Até agora os cientistas não tinham certeza se o vírus estava mesmo dentro das células do cérebro ou se os sintomas eram causados por outros problemas trazidos pela doença, mas os estudos mostraram o vírus agindo em células do cérebro. Embora a maior parte dos pacientes com Covid-19 apresente sintomas pulmonares, como pneumonia e falta de ar, cerca de 30% dos infectados acabam manifestando sintomas neurológicos ou psiquiátricos.

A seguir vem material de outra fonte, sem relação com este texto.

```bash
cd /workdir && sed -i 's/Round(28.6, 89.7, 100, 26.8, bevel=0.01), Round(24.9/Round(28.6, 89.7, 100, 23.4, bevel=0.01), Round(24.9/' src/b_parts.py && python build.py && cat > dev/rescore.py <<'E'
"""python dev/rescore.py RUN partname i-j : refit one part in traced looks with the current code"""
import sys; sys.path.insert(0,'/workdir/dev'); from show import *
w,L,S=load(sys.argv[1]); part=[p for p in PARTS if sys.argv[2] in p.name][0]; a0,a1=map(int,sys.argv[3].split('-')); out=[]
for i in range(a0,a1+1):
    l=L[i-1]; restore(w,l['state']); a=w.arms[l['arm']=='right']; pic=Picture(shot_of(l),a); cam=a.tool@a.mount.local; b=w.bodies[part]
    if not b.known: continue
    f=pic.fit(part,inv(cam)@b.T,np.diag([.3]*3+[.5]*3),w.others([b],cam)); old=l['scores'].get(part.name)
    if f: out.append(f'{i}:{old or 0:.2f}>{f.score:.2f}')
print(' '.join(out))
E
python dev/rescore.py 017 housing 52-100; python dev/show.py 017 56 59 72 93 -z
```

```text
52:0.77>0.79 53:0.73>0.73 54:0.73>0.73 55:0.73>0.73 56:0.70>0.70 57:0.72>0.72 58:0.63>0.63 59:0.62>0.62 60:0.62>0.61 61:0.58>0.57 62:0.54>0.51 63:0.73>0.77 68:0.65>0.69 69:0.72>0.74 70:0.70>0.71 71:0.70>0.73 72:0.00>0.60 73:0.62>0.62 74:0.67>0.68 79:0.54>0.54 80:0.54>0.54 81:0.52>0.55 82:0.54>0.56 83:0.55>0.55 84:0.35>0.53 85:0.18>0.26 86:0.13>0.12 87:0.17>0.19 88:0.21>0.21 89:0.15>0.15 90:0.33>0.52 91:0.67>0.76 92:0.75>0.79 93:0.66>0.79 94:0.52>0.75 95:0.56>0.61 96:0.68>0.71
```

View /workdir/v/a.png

“Nos pacientes graves, a morte de neurônios já era esperada porque eles têm baixa oxigenação do sangue e isso prejudica muito o cérebro, mas uma pessoa leve ou moderada ter uma modificação significativa como esta é muito mais preocupante”, enfatiza Daniel Martins-de-Souza, pesquisador da Unicamp e do Instituto D’Or de Pesquisa e Ensino (IDOR), um dos líderes do estudo.
Mudança no tratamento
A descoberta é importante porque pode mudar o tipo de tratamento que os pacientes estão recebendo. Uma das perguntas que precisam ser respondidas é como o vírus chega ao sistema nervoso central e qual é o mecanismo de ação para entrar nos astrócitos.
“Até agora, a gente considerava que alguns sintomas eram secundários da doença, mas a gente está vendo que, em algumas pessoas, os sintomas neurológicos e psiquiátricos podem ser primários, ou seja, não adianta tratar o pulmão desse paciente porque o coronavírus está no cérebro. Entendendo que o vírus muda a forma de fazer energia nas células, nós conseguimos começar a pensar em como usar os medicamentos corretos”, explica Martins-de-Souza.
Para Lin Yasuda, a principal contribuição é ajudar a encontrar alvos para o tratamento. “Se eu souber que o Sars-CoV-2 mexe com os astrócitos, eu posso inventar uma droga que não deixe ele entrar nesta célula, ou que fortaleça essa célula, ou eu posso, talvez, criar uma medicação que possa ser utilizada por via nasal para ajudar a evitar que o novo coronavírus entre no organismo. Isso aumenta as nossas chances de combate à doença. Quando eu não sei com quem eu vou brigar, como eu vou me defender?”, destaca a neurologista.